従来のスラグ処理は、溶融スラグを徐冷で固化させ、その大きな塊をブルドーザーなどの重機で破砕し、選別する流れでした。特に高温下での重機操作は危険と隣り合わせで、作業員に大きな負担がかかっていました。
どのように自動化するのか
JFE物流がJFEスチール西日本製鉄所(倉敷地区)で進めているスラグ破砕作業の自動化は、ブルドーザーに高度なセンサーと制御システムを搭載することで実現されます。これは、オペレーターが危険な高温環境に立ち入ることなく、安全かつ効率的に作業を進めることを可能にします。
自動化の主要な要素
- 高精度な位置・姿勢推定システム
- GNSS(衛星測位システム): ブルドーザーの正確な位置を特定します。複数の衛星からの信号を受信することで、高い測位精度を確保します。

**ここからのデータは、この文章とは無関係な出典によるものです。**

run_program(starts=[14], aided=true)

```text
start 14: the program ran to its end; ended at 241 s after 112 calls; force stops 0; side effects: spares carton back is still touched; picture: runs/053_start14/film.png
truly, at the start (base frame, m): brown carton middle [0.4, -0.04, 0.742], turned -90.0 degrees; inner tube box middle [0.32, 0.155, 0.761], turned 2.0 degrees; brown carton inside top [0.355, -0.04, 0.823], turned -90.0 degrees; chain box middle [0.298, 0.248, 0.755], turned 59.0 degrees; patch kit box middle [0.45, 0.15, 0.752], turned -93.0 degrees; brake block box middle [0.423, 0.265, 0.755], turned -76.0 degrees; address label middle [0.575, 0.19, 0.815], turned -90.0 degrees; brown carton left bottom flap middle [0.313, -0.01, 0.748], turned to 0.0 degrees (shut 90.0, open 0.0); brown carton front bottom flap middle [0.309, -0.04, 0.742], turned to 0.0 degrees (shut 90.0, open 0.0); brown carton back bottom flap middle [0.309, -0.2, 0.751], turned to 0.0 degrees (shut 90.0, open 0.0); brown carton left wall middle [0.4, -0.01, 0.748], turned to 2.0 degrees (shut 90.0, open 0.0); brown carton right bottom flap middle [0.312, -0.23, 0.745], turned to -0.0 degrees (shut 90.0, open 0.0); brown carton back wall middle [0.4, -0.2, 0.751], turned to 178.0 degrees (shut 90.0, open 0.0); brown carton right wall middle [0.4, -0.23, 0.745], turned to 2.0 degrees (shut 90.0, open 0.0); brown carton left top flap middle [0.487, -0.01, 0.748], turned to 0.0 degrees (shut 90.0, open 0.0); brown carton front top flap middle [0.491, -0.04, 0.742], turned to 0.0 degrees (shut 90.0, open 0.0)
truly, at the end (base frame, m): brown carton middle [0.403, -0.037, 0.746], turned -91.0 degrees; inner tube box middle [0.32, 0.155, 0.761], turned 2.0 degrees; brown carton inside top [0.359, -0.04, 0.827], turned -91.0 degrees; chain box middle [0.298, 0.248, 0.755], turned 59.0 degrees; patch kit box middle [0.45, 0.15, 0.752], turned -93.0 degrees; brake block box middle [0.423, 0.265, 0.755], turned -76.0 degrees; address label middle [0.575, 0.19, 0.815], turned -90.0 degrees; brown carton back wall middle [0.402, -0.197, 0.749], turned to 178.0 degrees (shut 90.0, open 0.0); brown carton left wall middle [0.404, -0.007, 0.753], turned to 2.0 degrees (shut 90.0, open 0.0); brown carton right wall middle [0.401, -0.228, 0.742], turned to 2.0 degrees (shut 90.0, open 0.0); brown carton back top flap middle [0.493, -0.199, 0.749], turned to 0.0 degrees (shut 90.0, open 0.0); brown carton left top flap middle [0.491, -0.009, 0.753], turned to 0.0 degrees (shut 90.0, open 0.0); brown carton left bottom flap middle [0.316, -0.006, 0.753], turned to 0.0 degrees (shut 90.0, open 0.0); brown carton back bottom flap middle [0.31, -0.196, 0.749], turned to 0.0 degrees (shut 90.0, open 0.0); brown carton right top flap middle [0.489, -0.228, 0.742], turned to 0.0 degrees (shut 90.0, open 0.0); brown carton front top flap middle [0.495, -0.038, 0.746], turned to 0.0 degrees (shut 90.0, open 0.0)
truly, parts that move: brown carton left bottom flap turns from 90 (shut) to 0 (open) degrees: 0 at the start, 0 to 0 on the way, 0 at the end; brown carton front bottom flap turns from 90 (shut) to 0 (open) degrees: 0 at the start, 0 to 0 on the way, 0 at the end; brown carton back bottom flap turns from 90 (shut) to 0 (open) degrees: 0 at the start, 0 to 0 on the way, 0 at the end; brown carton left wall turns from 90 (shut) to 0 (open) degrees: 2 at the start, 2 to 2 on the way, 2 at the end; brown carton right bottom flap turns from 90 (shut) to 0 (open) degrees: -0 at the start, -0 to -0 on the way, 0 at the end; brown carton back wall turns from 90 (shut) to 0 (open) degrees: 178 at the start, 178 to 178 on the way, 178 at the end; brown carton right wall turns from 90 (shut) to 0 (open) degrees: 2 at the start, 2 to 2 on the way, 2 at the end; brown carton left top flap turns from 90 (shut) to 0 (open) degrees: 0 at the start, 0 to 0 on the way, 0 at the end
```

- IMU(慣性計測装置): ブルドーザーの傾き、角速度、加速度といった姿勢情報をリアルタイムで計測します。
- 傾斜計: 車体の傾きを詳細に把握し、作業中の安定性を確保します。
- これらのセンサー情報を統合することで、ブルドーザー本体だけでなく、スラグを破砕するリッパー(爪)の先端位置や姿勢も高精度に推定します。これにより、自動での精密な破砕動作が可能になります。
- 最適な作業経路の自動算出
- オペレーターは、離れた場所からPCなどで破砕したいスラグの範囲を指示します。
- ブルドーザーに搭載されたシステムは、その指示された範囲内で、最も効率的かつ安全にスラグを破砕するための移動経路を自動で計算します。スラグの形状や分布、地面の状況などを考慮し、最適なルートを生成します。
- 自動走行・自動制御システム
- 算出された経路に基づき、ブルドーザーは自動で走行します。
- スラグの硬さや地形の変化に応じて、リッパーの下げ具合や走行速度を自動で調整しながら、効果的にスラグを破砕します。
- このシステムは、刻々と変化する現場の状況に柔軟に対応できるよう設計されており、安定した破砕品質を維持します。
自動化によるメリット
この自動化により、以下のような大きなメリットが期待されています。
- 安全性の向上: オペレーターが直接高温のスラグに近づく必要がなくなるため、火傷や火災のリスクを大幅に低減できます。
- 作業負担の軽減: 過酷な環境での重機操作から解放され、オペレーターの身体的・精神的負担が軽減されます。
- 作業効率の向上: 人為的なミスが減り、最適な経路で効率的に作業が進められるため、全体の処理時間が短縮される可能性があります。
- 人手不足への対応: 熟練の重機オペレーターの確保が困難になる中、自動化は労働力不足への有効な対策となります。
この技術は、スラグ処理における危険な作業をロボット技術で代替し、より安全で持続可能な生産体制を構築するための重要な一歩と言えるでしょう。

ブルドーザーにGNSSやIMUなどのセンサーを搭載し、高精度な位置と姿勢を推定します。これにより、オペレーターが指示した範囲内で、ブルドーザーが最適な経路を自動で算出し、自律的に走行・破砕します。危険な高温作業から人を解放し、安全と効率を両立します。